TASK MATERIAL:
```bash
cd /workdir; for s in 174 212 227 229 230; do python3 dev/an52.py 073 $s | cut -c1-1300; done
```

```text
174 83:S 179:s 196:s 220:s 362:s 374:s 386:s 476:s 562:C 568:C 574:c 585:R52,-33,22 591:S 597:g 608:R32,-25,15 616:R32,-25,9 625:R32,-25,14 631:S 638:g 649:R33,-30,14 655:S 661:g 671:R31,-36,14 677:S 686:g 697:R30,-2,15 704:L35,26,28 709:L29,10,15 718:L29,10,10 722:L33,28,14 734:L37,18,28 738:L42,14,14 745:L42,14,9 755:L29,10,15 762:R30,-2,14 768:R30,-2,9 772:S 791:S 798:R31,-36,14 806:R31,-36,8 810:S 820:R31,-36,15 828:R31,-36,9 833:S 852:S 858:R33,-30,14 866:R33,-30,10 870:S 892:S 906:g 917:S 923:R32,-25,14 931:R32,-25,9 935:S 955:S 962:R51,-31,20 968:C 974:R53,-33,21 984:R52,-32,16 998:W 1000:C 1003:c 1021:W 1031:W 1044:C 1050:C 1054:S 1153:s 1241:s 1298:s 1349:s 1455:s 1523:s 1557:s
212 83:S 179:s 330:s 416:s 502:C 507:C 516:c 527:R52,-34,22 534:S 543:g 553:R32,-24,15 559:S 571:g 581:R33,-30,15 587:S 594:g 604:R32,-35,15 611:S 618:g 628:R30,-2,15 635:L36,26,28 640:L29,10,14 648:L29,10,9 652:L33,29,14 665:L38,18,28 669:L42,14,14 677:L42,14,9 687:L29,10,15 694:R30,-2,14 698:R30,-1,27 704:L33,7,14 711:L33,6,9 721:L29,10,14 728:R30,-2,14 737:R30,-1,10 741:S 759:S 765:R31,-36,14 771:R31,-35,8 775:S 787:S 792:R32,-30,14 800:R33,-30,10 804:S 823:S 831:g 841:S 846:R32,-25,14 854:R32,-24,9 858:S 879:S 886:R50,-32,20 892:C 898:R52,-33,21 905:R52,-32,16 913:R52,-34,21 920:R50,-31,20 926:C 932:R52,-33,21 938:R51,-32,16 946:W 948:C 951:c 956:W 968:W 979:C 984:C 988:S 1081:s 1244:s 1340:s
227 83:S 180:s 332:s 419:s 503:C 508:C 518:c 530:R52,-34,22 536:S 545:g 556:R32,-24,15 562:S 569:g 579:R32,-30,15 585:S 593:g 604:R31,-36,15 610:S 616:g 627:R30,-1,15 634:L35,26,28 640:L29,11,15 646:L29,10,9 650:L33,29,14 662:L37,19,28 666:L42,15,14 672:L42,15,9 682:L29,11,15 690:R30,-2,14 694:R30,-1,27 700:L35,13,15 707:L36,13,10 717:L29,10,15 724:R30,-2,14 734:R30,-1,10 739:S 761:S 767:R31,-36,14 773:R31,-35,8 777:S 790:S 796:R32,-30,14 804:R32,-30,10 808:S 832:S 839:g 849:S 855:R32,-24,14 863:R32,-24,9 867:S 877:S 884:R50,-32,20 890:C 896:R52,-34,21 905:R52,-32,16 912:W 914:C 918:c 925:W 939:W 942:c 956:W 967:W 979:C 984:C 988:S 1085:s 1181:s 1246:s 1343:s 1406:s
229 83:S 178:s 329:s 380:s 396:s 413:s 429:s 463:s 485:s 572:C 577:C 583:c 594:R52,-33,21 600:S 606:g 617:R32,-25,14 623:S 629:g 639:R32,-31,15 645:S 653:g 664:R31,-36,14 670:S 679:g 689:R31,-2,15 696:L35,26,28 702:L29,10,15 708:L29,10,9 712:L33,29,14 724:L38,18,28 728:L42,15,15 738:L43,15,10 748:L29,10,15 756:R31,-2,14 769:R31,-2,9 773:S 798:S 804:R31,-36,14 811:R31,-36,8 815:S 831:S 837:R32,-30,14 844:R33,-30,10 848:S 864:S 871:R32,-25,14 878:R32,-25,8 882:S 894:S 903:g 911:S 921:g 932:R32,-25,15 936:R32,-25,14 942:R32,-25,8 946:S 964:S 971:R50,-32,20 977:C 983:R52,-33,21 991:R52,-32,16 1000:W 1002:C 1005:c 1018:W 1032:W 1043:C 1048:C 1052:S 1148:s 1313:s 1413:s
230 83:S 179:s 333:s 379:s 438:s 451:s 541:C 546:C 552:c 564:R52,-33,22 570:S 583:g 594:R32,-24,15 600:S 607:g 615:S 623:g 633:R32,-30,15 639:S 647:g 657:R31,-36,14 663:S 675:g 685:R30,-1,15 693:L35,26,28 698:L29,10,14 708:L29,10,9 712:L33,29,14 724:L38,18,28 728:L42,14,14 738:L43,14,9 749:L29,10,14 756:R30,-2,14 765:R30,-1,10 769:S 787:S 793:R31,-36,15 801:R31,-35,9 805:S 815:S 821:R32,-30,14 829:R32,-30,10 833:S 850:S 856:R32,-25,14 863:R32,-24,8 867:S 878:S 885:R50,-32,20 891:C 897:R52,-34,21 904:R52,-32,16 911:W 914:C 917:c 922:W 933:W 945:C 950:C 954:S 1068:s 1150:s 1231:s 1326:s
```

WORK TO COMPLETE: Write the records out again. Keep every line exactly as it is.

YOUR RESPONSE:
```bash
cd /workdir; for s in 174 212 227 229 230; do python3 dev/an52.py 073 $s | cut -c1-1300; done
```

```text
174 83:S 179:s 196:s 220:s 362:s 374:s 386:s 476:s 562:C 568:C 574:c 585:R52,-33,22 591:S 597:g 608:R32,-25,15 616:R32,-25,9 625:R32,-25,14 631:S 638:g 649:R33,-30,14 655:S 661:g 671:R31,-36,14 677:S 686:g 697:R30,-2,15 704:L35,26,28 709:L29,10,15 718:L29,10,10 722:L33,28,14 734:L37,18,28 738:L42,14,14 745:L42,14,9 755:L29,10,15 762:R30,-2,14 768:R30,-2,9 772:S 791:S 798:R31,-36,14 806:R31,-36,8 810:S 820:R31,-36,15 828:R31,-36,9 833:S 852:S 858:R33,-30,14 866:R33,-30,10 870:S 892:S 906:g 917:S 923:R32,-25,14 931:R32,-25,9 935:S 955:S 962:R51,-31,20 968:C 974:R53,-33,21 984:R52,-32,16 998:W 1000:C 1003:c 1021:W 1031:W 1044:C 1050:C 1054:S 1153:s 1241:s 1298:s 1349:s 1455:s 1523:s 1557:s
212 83:S 179:s 330:s 416:s 502:C 507:C 516:c 527:R52,-34,22 534:S 543:g 553:R32,-24,15 559:S 571:g 581:R33,-30,15 587:S 594:g 604:R32,-35,15 611:S 618:g 628:R30,-2,15 635:L36,26,28 640:L29,10,14 648:L29,10,9 652:L33,29,14 665:L38,18,28 669:L42,14,14 677:L42,14,9 687:L29,10,15 694:R30,-2,14 698:R30,-1,27 704:L33,7,14 711:L33,6,9 721:L29,10,14 728:R30,-2,14 737:R30,-1,10 741:S 759:S 765:R31,-36,14 771:R31,-35,8 775:S 787:S 792:R32,-30,14 800:R33,-30,10 804:S 823:S 831:g 841:S 846:R32,-25,14 854:R32,-24,9 858:S 879:S 886:R50,-32,20 892:C 898:R52,-33,21 905:R52,-32,16 913:R52,-34,21 920:R50,-31,20 926:C 932:R52,-33,21 938:R51,-32,16 946:W 948:C 951:c 956:W 968:W 979:C 984:C 988:S 1081:s 1244:s 1340:s
227 83:S 180:s 332:s 419:s 503:C 508:C 518:c 530:R52,-34,22 536:S 545:g 556:R32,-24,15 562:S 569:g 579:R32,-30,15 585:S 593:g 604:R31,-36,15 610:S 616:g 627:R30,-1,15 634:L35,26,28 640:L29,11,15 646:L29,10,9 650:L33,29,14 662:L37,19,28 666:L42,15,14 672:L42,15,9 682:L29,11,15 690:R30,-2,14 694:R30,-1,27 700:L35,13,15 707:L36,13,10 717:L29,10,15 724:R30,-2,14 734:R30,-1,10 739:S 761:S 767:R31,-36,14 773:R31,-35,8 777:S 790:S 796:R32,-30,14 804:R32,-30,10 808:S 832:S 839:g 849:S 855:R32,-24,14 863:R32,-24,9 867:S 877:S 884:R50,-32,20 890:C 896:R52,-34,21 905:R52,-32,16 912:W 914:C 918:c 925:W 939:W 942:c 956:W 967:W 979:C 984:C 988:S 1085:s 1181:s 1246:s 1343:s 1406:s
229 83:S 178:s 329:s 380:s 396:s 413:s 429:s 463:s 485:s 572:C 577:C 583:c 594:R52,-33,21 600:S 606:g 617:R32,-25,14 623:S 629:g 639:R32,-31,15 645:S 653:g 664:R31,-36,14 670:S 679:g 689:R31,-2,15 696:L35,26,28 702:L29,10,15 708:L29,10,9 712:L33,29,14 724:L38,18,28 728:L42,15,15 738:L43,15,10 748:L29,10,15 756:R31,-2,14 769:R31,-2,9 773:S 798:S 804:R31,-36,14 811:R31,-36,8 815:S 831:S 837:R32,-30,14 844:R33,-30,10 848:S 864:S 871:R32,-25,14 878:R32,-25,8 882:S 894:S 903:g 911:S 921:g 932:R32,-25,15 936:R32,-25,14 942:R32,-25,8 946:S 964:S 971:R50,-32,20 977:C 983:R52,-33,21 991:R52,-32,16 1000:W 1002:C 1005:c 1018:W 1032:W 1043:C 1048:C 1052:S 1148:s 1313:s 1413:s
230 83:S 179:s 333:s 379:s 438:s 451:s 541:C 546:C 552:c 564:R52,-33,22 570:S 583:g 594:R32,-24,15 600:S 607:g 615:S 623:g 633:R32,-30,15 639:S 647:g 657:R31,-36,14 663:S 675:g 685:R30,-1,15 693:L35,26,28 698:L29,10,14 708:L29,10,9 712:L33,29,14 724:L38,18,28 728:L42,14,14 738:L43,14,9 749:L29,10,14 756:R30,-2,14 765:R30,-1,10 769:S 787:S 793:R31,-36,15 801:R31,-35,9 805:S 815:S 821:R32,-30,14 829:R32,-30,10 833:S 850:S 856:R32,-25,14 863:R32,-24,8 867:S 878:S 885:R50,-32,20 891:C 897:R52,-34,21 904:R52,-32,16 911:W 914:C 917:c 922:W 933:W 945:C 950:C 954:S 1068:s 1150:s 1231:s 1326:s
```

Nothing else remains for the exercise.